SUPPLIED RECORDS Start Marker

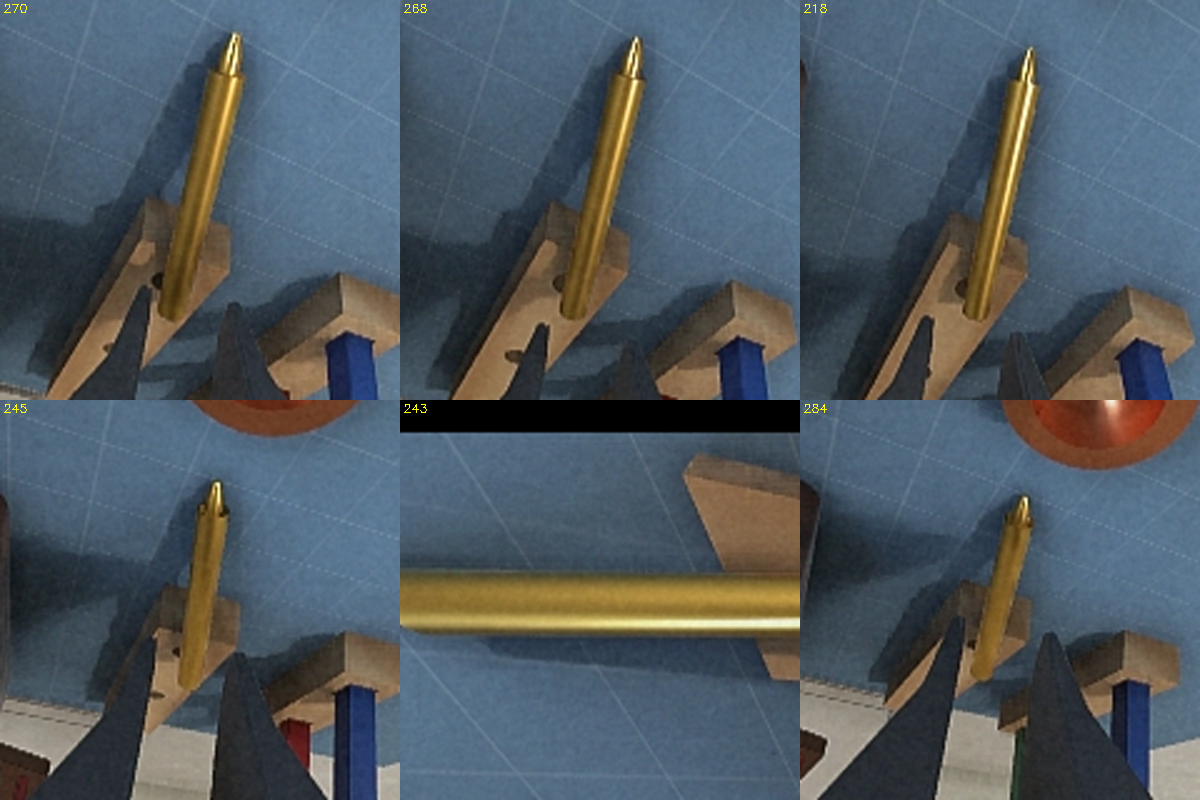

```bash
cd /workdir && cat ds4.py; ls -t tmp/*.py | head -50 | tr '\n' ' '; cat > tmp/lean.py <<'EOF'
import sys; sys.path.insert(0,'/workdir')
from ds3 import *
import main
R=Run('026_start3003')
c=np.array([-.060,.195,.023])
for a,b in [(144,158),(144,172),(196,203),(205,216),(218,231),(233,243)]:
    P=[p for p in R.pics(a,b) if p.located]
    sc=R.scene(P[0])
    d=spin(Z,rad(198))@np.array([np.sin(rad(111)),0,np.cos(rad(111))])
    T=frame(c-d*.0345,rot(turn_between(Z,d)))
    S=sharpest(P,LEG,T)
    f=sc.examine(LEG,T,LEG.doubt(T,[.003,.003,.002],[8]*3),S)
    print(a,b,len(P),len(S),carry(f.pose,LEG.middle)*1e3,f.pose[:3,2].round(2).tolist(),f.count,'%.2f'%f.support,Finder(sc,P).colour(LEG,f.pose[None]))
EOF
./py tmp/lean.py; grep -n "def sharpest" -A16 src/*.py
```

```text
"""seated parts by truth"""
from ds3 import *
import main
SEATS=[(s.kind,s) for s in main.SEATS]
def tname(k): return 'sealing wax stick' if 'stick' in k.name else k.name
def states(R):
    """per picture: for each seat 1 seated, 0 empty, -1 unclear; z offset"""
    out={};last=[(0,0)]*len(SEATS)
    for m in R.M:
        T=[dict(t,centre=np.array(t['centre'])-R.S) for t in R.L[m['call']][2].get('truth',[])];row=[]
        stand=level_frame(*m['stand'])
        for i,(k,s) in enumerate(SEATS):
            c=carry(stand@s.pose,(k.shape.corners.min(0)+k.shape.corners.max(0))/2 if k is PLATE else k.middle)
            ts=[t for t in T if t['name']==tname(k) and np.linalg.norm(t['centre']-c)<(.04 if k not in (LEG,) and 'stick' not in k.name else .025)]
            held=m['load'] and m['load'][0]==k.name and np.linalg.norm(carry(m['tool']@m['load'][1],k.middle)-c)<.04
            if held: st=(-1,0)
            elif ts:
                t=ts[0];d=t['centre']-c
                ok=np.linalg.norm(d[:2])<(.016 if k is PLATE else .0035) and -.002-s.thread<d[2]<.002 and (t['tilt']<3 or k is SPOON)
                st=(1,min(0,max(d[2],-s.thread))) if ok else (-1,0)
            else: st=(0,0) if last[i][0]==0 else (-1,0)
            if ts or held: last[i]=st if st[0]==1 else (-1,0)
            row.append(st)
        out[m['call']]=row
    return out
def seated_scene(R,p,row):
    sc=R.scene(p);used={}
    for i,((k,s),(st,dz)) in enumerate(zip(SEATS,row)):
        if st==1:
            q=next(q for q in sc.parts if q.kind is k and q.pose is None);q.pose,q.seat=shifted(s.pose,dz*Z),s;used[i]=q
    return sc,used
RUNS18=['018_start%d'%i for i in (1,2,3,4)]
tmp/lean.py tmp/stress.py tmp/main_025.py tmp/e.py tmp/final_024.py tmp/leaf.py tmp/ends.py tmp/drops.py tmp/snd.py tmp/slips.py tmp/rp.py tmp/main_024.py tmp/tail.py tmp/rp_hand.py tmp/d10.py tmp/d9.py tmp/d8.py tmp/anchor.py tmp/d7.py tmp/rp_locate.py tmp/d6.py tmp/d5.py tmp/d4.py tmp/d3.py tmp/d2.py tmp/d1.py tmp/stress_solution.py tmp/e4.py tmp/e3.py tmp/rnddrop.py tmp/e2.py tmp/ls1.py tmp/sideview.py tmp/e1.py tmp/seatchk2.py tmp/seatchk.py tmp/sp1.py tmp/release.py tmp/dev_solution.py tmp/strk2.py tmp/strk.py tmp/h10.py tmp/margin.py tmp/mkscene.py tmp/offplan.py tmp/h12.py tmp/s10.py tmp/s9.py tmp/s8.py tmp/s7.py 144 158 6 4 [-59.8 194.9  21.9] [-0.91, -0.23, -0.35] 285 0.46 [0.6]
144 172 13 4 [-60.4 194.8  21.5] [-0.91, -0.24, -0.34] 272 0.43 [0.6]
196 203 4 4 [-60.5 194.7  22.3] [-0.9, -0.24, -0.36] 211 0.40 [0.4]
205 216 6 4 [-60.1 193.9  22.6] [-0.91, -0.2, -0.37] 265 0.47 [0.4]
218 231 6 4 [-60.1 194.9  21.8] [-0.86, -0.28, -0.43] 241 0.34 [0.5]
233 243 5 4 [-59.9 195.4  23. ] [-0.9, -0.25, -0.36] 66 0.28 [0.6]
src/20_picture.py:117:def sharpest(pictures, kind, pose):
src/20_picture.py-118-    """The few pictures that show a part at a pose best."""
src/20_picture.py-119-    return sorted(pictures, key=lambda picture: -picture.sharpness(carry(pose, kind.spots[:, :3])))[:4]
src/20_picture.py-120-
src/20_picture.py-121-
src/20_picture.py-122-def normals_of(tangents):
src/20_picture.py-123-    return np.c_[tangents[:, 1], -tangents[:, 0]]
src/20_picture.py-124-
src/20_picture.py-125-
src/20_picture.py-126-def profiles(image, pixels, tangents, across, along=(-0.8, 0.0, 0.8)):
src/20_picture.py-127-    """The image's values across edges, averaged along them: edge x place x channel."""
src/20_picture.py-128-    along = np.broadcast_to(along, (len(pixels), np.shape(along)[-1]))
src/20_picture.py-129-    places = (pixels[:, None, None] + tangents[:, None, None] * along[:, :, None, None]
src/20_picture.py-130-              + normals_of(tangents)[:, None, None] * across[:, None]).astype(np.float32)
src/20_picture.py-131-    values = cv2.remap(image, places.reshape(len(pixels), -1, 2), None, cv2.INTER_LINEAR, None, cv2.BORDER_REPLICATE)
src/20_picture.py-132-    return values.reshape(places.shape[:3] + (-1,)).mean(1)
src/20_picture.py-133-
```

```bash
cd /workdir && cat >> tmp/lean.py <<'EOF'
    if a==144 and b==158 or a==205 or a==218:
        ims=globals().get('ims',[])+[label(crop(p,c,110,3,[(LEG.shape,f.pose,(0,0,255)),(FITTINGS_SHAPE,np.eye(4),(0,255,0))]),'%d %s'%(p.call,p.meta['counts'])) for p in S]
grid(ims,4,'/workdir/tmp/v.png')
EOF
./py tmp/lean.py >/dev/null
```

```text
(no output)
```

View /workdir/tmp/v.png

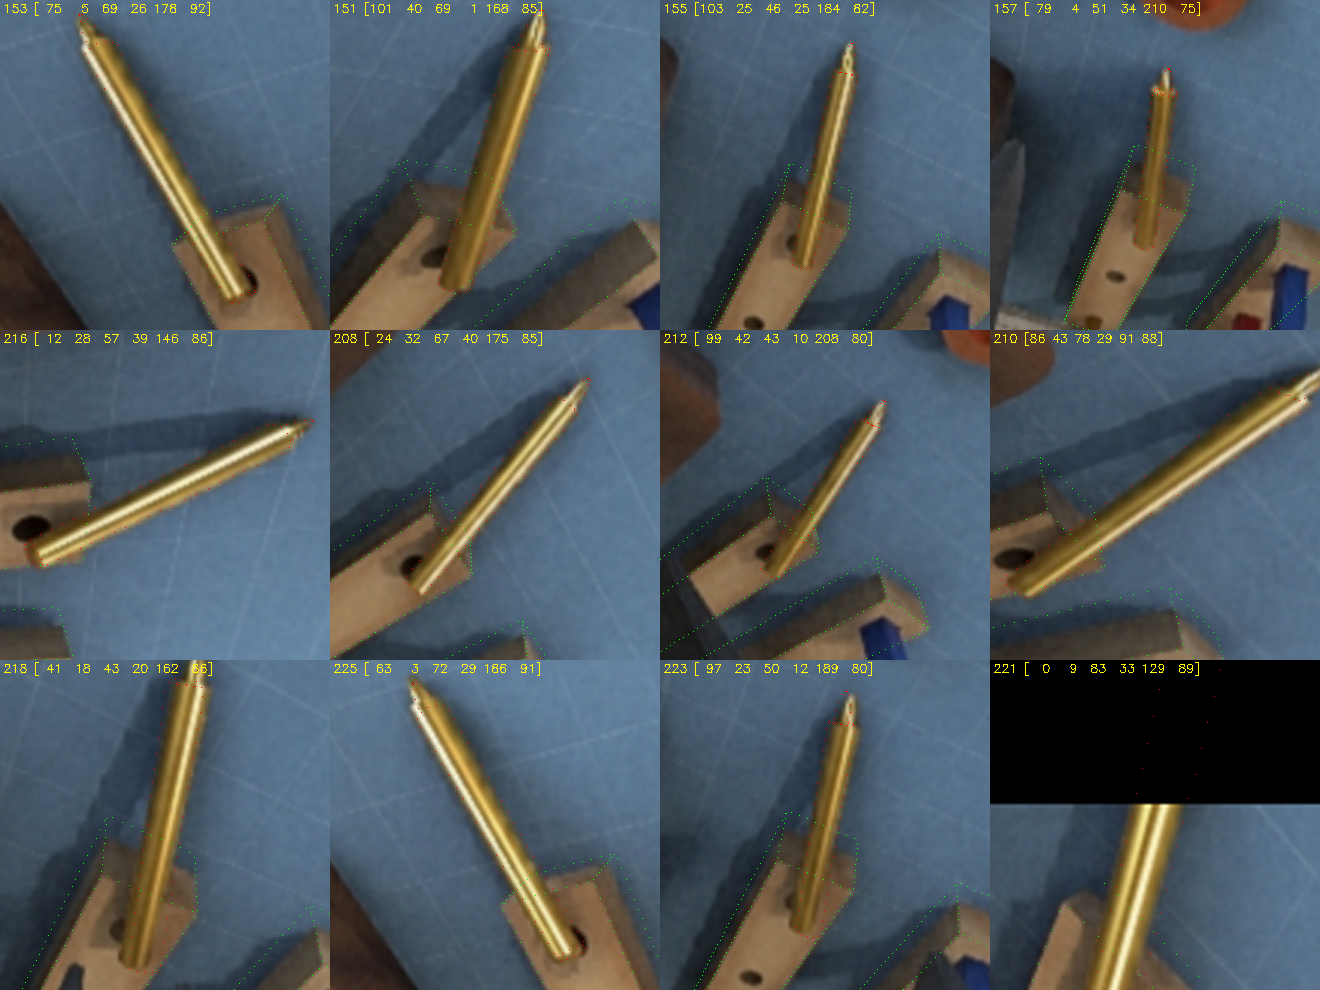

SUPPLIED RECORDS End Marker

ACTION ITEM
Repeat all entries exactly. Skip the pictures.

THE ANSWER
```bash
cd /workdir && cat ds4.py; ls -t tmp/*.py | head -50 | tr '\n' ' '; cat > tmp/lean.py <<'EOF'
import sys; sys.path.insert(0,'/workdir')
from ds3 import *
import main
R=Run('026_start3003')
c=np.array([-.060,.195,.023])
for a,b in [(144,158),(144,172),(196,203),(205,216),(218,231),(233,243)]:
    P=[p for p in R.pics(a,b) if p.located]
    sc=R.scene(P[0])
    d=spin(Z,rad(198))@np.array([np.sin(rad(111)),0,np.cos(rad(111))])
    T=frame(c-d*.0345,rot(turn_between(Z,d)))
    S=sharpest(P,LEG,T)
    f=sc.examine(LEG,T,LEG.doubt(T,[.003,.003,.002],[8]*3),S)
    print(a,b,len(P),len(S),carry(f.pose,LEG.middle)*1e3,f.pose[:3,2].round(2).tolist(),f.count,'%.2f'%f.support,Finder(sc,P).colour(LEG,f.pose[None]))
EOF
./py tmp/lean.py; grep -n "def sharpest" -A16 src/*.py
```

```text
"""seated parts by truth"""
from ds3 import *
import main
SEATS=[(s.kind,s) for s in main.SEATS]
def tname(k): return 'sealing wax stick' if 'stick' in k.name else k.name
def states(R):
    """per picture: for each seat 1 seated, 0 empty, -1 unclear; z offset"""
    out={};last=[(0,0)]*len(SEATS)
    for m in R.M:
        T=[dict(t,centre=np.array(t['centre'])-R.S) for t in R.L[m['call']][2].get('truth',[])];row=[]
        stand=level_frame(*m['stand'])
        for i,(k,s) in enumerate(SEATS):
            c=carry(stand@s.pose,(k.shape.corners.min(0)+k.shape.corners.max(0))/2 if k is PLATE else k.middle)
            ts=[t for t in T if t['name']==tname(k) and np.linalg.norm(t['centre']-c)<(.04 if k not in (LEG,) and 'stick' not in k.name else .025)]
            held=m['load'] and m['load'][0]==k.name and np.linalg.norm(carry(m['tool']@m['load'][1],k.middle)-c)<.04
            if held: st=(-1,0)
            elif ts:
                t=ts[0];d=t['centre']-c
                ok=np.linalg.norm(d[:2])<(.016 if k is PLATE else .0035) and -.002-s.thread<d[2]<.002 and (t['tilt']<3 or k is SPOON)
                st=(1,min(0,max(d[2],-s.thread))) if ok else (-1,0)
            else: st=(0,0) if last[i][0]==0 else (-1,0)
            if ts or held: last[i]=st if st[0]==1 else (-1,0)
            row.append(st)
        out[m['call']]=row
    return out
def seated_scene(R,p,row):
    sc=R.scene(p);used={}
    for i,((k,s),(st,dz)) in enumerate(zip(SEATS,row)):
        if st==1:
            q=next(q for q in sc.parts if q.kind is k and q.pose is None);q.pose,q.seat=shifted(s.pose,dz*Z),s;used[i]=q
    return sc,used
RUNS18=['018_start%d'%i for i in (1,2,3,4)]
tmp/lean.py tmp/stress.py tmp/main_025.py tmp/e.py tmp/final_024.py tmp/leaf.py tmp/ends.py tmp/drops.py tmp/snd.py tmp/slips.py tmp/rp.py tmp/main_024.py tmp/tail.py tmp/rp_hand.py tmp/d10.py tmp/d9.py tmp/d8.py tmp/anchor.py tmp/d7.py tmp/rp_locate.py tmp/d6.py tmp/d5.py tmp/d4.py tmp/d3.py tmp/d2.py tmp/d1.py tmp/stress_solution.py tmp/e4.py tmp/e3.py tmp/rnddrop.py tmp/e2.py tmp/ls1.py tmp/sideview.py tmp/e1.py tmp/seatchk2.py tmp/seatchk.py tmp/sp1.py tmp/release.py tmp/dev_solution.py tmp/strk2.py tmp/strk.py tmp/h10.py tmp/margin.py tmp/mkscene.py tmp/offplan.py tmp/h12.py tmp/s10.py tmp/s9.py tmp/s8.py tmp/s7.py 144 158 6 4 [-59.8 194.9  21.9] [-0.91, -0.23, -0.35] 285 0.46 [0.6]
144 172 13 4 [-60.4 194.8  21.5] [-0.91, -0.24, -0.34] 272 0.43 [0.6]
196 203 4 4 [-60.5 194.7  22.3] [-0.9, -0.24, -0.36] 211 0.40 [0.4]
205 216 6 4 [-60.1 193.9  22.6] [-0.91, -0.2, -0.37] 265 0.47 [0.4]
218 231 6 4 [-60.1 194.9  21.8] [-0.86, -0.28, -0.43] 241 0.34 [0.5]
233 243 5 4 [-59.9 195.4  23. ] [-0.9, -0.25, -0.36] 66 0.28 [0.6]
src/20_picture.py:117:def sharpest(pictures, kind, pose):
src/20_picture.py-118-    """The few pictures that show a part at a pose best."""
src/20_picture.py-119-    return sorted(pictures, key=lambda picture: -picture.sharpness(carry(pose, kind.spots[:, :3])))[:4]
src/20_picture.py-120-
src/20_picture.py-121-
src/20_picture.py-122-def normals_of(tangents):
src/20_picture.py-123-    return np.c_[tangents[:, 1], -tangents[:, 0]]
src/20_picture.py-124-
src/20_picture.py-125-
src/20_picture.py-126-def profiles(image, pixels, tangents, across, along=(-0.8, 0.0, 0.8)):
src/20_picture.py-127-    """The image's values across edges, averaged along them: edge x place x channel."""
src/20_picture.py-128-    along = np.broadcast_to(along, (len(pixels), np.shape(along)[-1]))
src/20_picture.py-129-    places = (pixels[:, None, None] + tangents[:, None, None] * along[:, :, None, None]
src/20_picture.py-130-              + normals_of(tangents)[:, None, None] * across[:, None]).astype(np.float32)
src/20_picture.py-131-    values = cv2.remap(image, places.reshape(len(pixels), -1, 2), None, cv2.INTER_LINEAR, None, cv2.BORDER_REPLICATE)
src/20_picture.py-132-    return values.reshape(places.shape[:3] + (-1,)).mean(1)
src/20_picture.py-133-
```

```bash
cd /workdir && cat >> tmp/lean.py <<'EOF'
    if a==144 and b==158 or a==205 or a==218:
        ims=globals().get('ims',[])+[label(crop(p,c,110,3,[(LEG.shape,f.pose,(0,0,255)),(FITTINGS_SHAPE,np.eye(4),(0,255,0))]),'%d %s'%(p.call,p.meta['counts'])) for p in S]
grid(ims,4,'/workdir/tmp/v.png')
EOF
./py tmp/lean.py >/dev/null
```

```text
(no output)
```

View /workdir/tmp/v.png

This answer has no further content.